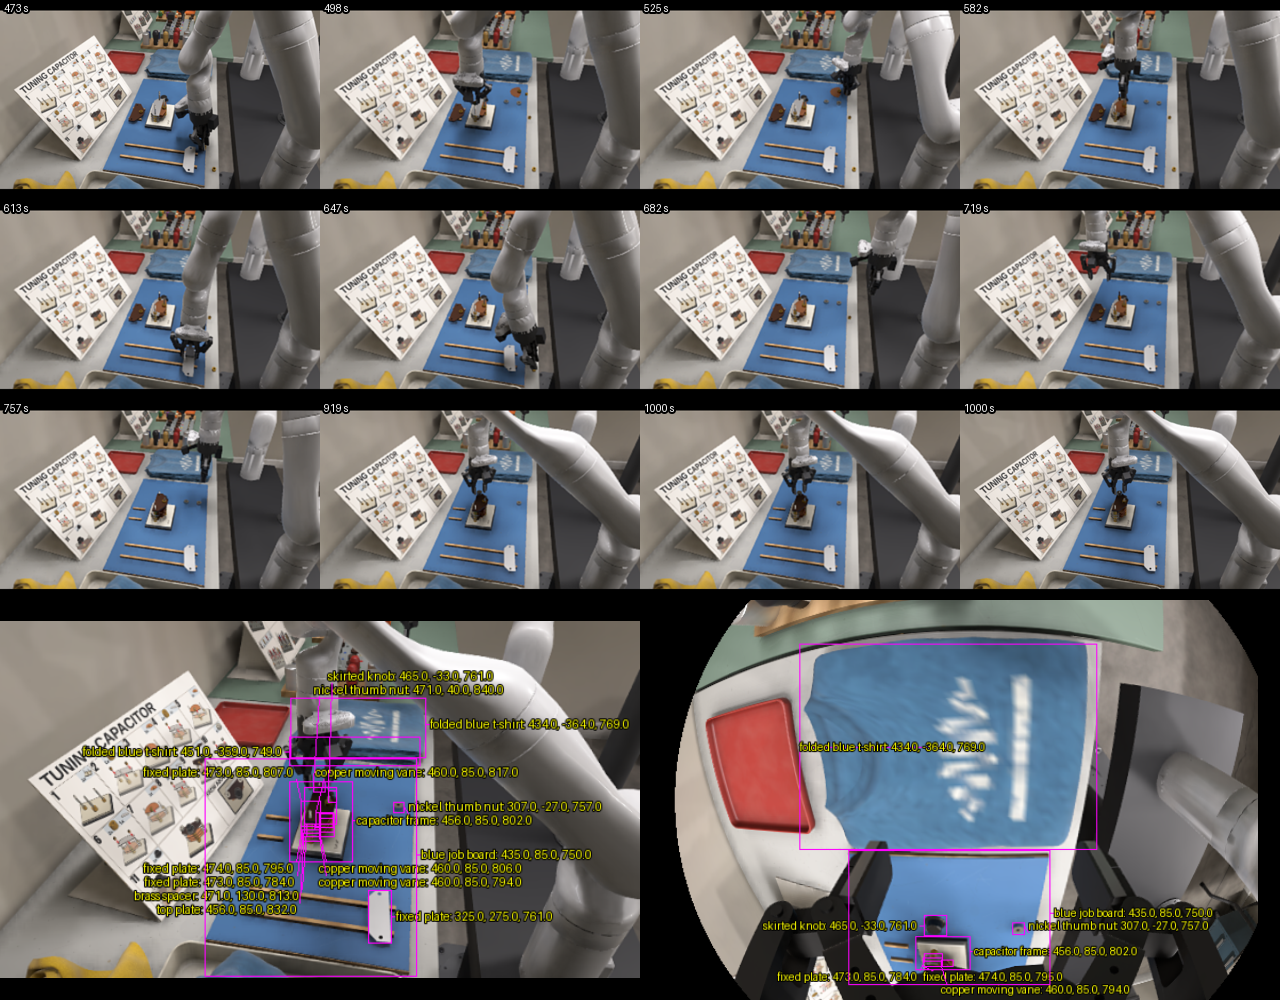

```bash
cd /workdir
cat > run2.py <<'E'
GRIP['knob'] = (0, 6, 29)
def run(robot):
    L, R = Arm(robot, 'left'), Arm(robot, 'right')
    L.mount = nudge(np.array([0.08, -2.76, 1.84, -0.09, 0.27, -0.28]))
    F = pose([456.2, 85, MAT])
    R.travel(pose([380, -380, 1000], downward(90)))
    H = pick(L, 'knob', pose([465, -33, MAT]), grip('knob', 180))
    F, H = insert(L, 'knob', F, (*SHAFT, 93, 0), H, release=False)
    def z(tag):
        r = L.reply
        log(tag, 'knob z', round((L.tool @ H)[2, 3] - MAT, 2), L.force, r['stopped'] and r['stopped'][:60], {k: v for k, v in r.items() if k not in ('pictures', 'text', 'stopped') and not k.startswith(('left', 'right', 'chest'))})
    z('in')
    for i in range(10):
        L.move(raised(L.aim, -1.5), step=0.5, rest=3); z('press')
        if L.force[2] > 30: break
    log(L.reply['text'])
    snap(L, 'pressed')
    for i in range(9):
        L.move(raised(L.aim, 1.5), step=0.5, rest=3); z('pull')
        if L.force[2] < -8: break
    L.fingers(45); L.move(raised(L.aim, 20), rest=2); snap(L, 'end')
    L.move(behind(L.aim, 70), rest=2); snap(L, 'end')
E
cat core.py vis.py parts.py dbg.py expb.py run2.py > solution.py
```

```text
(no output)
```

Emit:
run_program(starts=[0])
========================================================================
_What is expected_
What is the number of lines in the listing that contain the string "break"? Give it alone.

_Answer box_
2